見出しだけでなく,strongやem,ulやdlといったリストも,サイドナビにあるものと,メインの文書にあるものとでは意味合いが違ってくるでしょう。
aside,articleという要素を使うことによって,こうした違いをはっきりと示すことができます。
構造を明確にしたマークアップが果たす目的
検索をするような場合,article要素の中に「Navigation」というキーワードがあったほうが,asideにあるときよりも,より「Navigation」について詳しく書かれていると予想できるでしょう。
article要素の中にあるheading(見出し)要素や,storong,em要素を抽出して,そのページの内容を示すということもできるでしょう。
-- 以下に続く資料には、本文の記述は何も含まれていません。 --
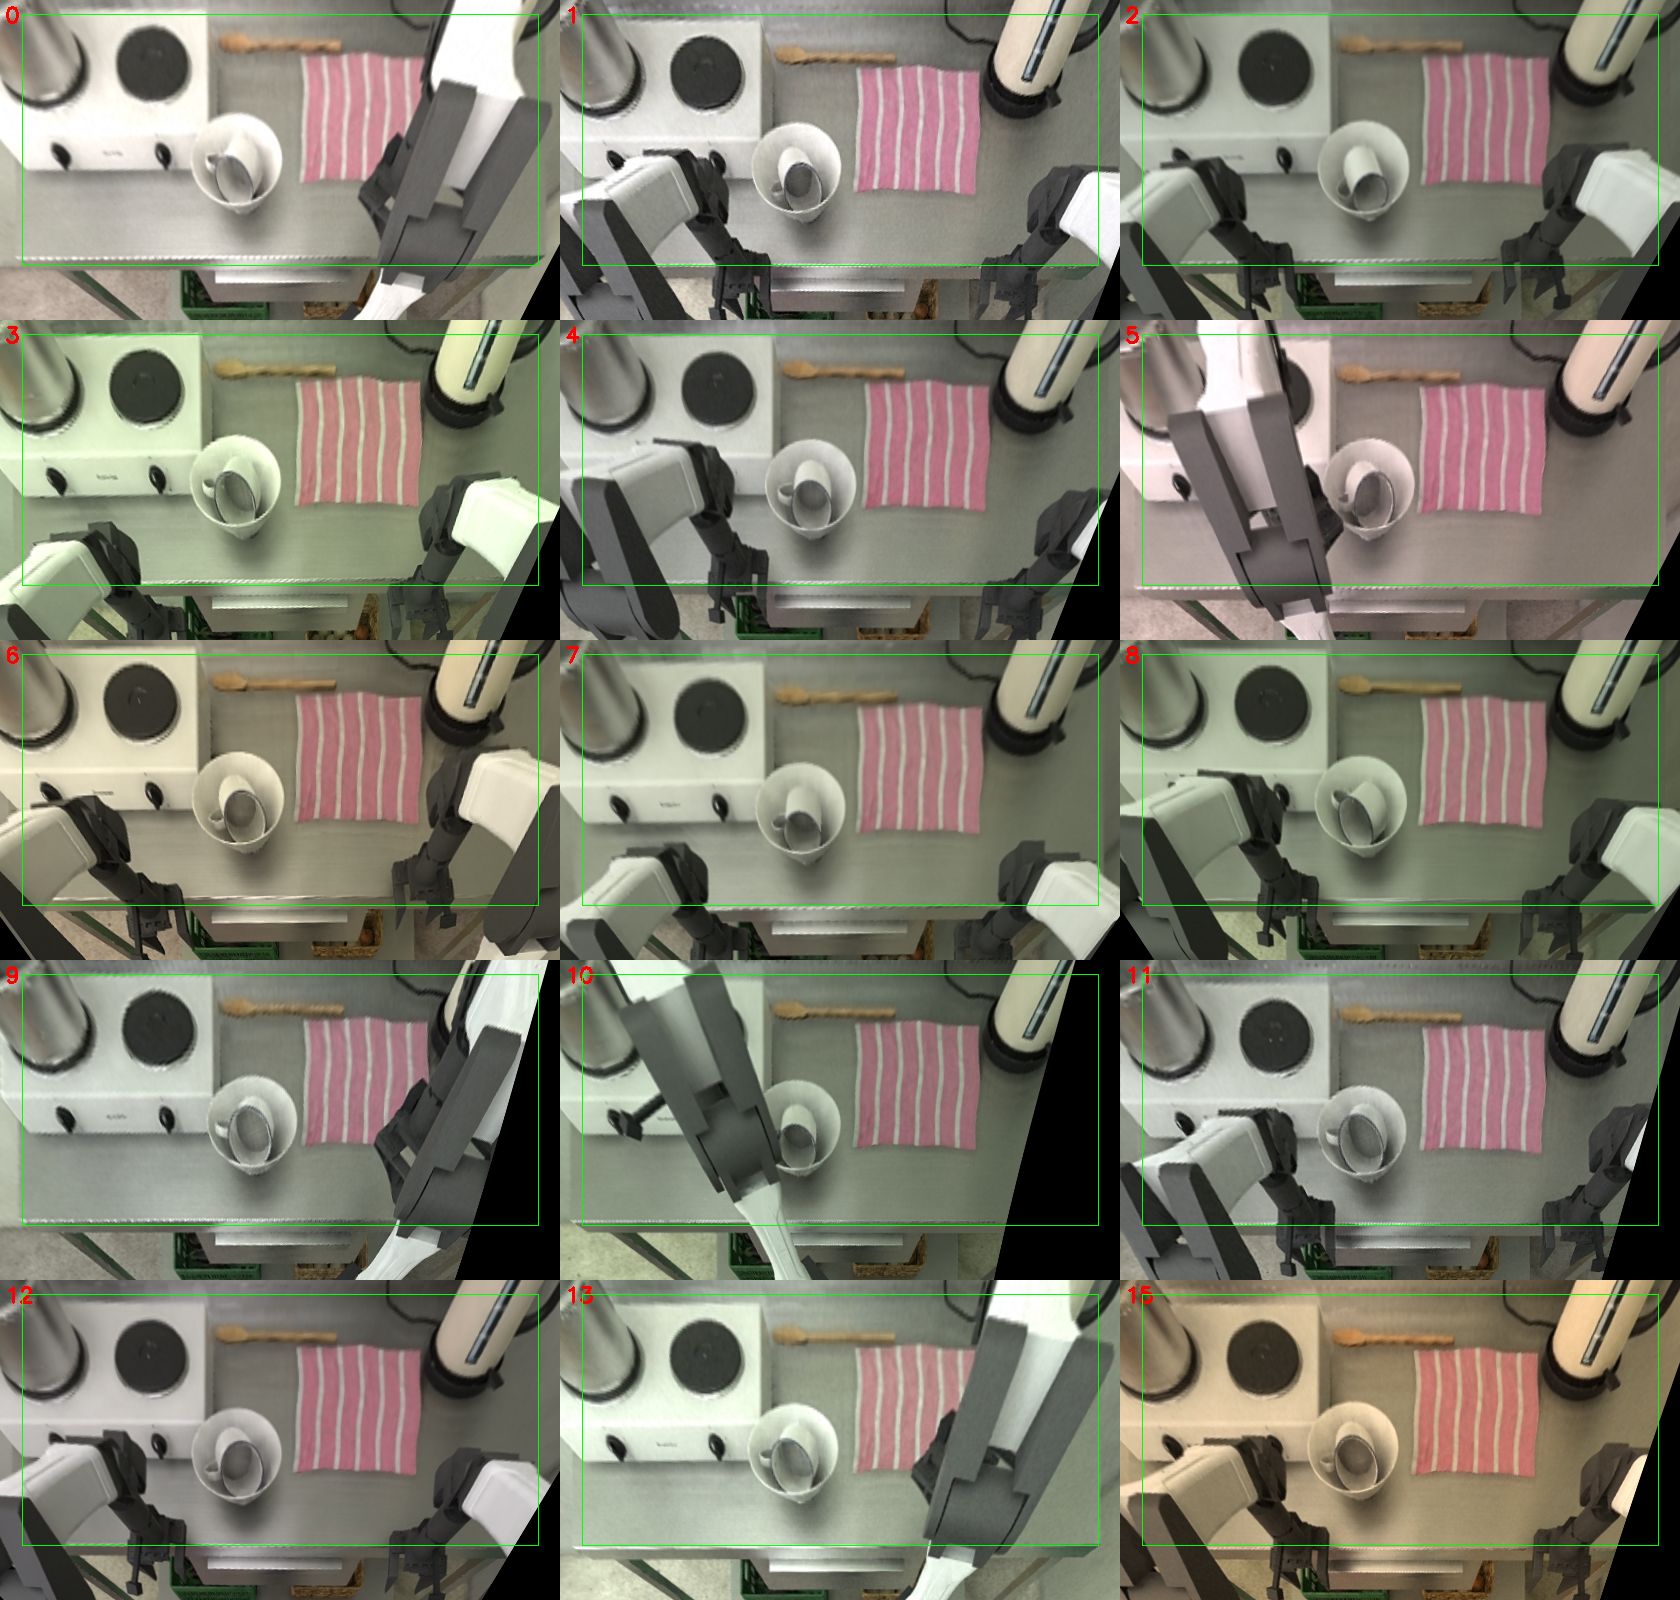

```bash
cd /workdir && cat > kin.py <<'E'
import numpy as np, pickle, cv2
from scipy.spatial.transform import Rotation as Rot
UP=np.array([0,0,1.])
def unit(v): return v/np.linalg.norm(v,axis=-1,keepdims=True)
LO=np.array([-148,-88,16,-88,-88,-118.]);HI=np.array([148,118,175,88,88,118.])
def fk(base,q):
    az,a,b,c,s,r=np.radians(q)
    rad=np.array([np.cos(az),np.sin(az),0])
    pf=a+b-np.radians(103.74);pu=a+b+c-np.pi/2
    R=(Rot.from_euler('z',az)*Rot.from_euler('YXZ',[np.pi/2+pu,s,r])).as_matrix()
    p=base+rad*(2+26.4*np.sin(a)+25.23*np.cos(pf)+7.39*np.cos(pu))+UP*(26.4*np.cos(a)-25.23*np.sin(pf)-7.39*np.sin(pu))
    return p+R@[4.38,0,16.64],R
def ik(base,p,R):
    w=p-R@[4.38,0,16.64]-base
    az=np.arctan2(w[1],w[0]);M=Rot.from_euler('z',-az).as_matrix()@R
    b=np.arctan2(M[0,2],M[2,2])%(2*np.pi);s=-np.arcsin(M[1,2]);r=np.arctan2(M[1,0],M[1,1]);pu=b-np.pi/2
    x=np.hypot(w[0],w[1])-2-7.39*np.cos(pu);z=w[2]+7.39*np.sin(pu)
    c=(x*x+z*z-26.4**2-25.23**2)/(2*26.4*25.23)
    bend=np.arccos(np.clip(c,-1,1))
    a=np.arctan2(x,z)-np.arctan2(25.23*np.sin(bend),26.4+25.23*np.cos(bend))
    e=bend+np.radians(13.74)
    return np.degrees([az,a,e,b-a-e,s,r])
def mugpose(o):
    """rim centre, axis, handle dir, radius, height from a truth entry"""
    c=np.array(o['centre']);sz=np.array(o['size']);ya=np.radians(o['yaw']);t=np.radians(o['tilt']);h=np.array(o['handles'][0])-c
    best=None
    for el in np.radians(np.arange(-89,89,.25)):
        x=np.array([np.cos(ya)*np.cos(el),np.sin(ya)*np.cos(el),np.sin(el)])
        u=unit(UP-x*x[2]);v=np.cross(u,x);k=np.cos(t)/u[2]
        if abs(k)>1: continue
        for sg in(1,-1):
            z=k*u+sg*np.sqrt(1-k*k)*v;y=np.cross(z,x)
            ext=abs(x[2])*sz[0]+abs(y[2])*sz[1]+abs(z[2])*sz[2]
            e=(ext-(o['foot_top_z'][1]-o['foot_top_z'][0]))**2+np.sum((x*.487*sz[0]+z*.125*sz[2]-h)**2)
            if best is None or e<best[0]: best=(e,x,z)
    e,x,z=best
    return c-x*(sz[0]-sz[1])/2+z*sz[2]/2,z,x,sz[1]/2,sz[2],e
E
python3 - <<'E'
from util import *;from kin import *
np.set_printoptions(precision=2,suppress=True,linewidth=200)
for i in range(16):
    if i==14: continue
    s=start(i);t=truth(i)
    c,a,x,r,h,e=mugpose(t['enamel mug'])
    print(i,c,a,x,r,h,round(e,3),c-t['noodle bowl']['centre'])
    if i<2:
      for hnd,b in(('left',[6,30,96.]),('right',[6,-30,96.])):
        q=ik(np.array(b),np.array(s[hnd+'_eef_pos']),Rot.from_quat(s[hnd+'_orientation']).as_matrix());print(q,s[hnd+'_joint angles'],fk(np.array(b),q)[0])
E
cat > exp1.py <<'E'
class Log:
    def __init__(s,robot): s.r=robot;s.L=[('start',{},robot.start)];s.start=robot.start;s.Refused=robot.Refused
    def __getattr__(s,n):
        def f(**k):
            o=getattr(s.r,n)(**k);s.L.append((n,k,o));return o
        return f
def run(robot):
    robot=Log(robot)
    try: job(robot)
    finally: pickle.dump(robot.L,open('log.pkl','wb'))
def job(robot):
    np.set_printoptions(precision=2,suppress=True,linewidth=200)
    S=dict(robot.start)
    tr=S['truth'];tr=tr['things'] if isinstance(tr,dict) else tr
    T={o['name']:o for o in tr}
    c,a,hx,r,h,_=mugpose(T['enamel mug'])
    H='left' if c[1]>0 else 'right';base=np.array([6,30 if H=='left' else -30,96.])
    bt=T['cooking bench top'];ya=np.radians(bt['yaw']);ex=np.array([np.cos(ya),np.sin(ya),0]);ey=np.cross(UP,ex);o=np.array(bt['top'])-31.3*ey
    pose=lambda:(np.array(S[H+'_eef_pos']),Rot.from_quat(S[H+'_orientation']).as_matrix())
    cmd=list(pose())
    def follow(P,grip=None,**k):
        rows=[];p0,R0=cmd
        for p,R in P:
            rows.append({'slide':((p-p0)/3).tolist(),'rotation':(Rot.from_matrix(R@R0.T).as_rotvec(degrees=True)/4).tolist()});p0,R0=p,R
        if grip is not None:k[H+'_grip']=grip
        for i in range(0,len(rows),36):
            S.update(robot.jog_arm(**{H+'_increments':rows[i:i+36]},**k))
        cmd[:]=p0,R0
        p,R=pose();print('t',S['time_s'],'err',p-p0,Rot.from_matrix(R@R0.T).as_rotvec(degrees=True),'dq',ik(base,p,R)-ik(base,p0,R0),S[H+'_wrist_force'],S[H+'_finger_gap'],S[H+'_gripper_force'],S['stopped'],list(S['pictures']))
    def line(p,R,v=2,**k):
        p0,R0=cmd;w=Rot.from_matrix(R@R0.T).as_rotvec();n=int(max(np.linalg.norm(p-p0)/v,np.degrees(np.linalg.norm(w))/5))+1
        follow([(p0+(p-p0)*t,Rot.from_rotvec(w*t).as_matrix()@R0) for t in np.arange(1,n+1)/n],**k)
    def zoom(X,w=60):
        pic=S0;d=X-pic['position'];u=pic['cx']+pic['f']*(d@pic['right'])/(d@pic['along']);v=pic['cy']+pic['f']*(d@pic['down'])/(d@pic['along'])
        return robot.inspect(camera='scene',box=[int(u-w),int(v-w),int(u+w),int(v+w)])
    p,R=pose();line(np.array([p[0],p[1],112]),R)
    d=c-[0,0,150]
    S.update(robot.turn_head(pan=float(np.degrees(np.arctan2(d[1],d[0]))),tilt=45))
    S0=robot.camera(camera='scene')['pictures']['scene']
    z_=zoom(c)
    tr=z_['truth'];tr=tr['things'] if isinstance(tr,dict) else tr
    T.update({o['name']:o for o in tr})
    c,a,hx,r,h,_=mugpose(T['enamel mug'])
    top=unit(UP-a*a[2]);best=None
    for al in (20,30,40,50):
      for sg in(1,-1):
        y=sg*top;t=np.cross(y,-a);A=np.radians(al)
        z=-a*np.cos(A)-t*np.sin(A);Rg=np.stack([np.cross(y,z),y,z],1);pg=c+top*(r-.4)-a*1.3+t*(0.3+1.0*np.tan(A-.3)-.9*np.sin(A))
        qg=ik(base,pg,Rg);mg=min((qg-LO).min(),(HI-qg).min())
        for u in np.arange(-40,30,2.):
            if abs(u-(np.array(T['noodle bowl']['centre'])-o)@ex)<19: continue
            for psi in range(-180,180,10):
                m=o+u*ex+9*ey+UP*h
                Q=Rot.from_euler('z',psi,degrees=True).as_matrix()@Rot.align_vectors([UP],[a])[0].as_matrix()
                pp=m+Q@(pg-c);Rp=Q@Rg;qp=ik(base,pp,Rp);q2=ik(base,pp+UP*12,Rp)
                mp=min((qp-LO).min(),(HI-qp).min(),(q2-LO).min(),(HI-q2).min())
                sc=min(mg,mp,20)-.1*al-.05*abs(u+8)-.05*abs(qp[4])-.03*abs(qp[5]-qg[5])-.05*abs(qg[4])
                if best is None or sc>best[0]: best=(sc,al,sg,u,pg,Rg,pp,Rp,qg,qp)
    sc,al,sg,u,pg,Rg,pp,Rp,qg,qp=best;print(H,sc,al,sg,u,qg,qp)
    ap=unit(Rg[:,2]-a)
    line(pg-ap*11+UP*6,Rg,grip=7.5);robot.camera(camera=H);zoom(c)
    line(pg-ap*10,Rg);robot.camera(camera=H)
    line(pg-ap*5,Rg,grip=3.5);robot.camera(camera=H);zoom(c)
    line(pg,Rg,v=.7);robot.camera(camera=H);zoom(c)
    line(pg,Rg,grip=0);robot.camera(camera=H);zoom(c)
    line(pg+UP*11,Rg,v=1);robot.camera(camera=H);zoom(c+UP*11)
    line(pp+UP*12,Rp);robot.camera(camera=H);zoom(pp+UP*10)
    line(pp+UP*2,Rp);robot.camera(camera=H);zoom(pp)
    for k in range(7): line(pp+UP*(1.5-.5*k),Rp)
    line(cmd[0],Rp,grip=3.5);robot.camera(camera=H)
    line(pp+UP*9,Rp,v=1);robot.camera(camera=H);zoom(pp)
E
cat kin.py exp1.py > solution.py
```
XHTML の Role属性や HTML 5 のこうした新要素を使うことによって,ノイズ(本来必要でない情報)をできるだけ除去してページの内容を解析・処理できるようになるでしょう。余計な情報で探しづらくなったり,判断しにくくなったりといったことも少なくなります。
構造をきちんと表現したマークアップは,快適に,便利にWebを活用できる環境を作っていくことになります。
id,classの命名の参考に
各ブラウザの HTML 5 への完全な対応は,しばらく先になると思いますが,現在,id や class の命名でお悩みの方は,XHTML の Role属性とあわせ,これらの新要素を参考にするのもよいかもしれません。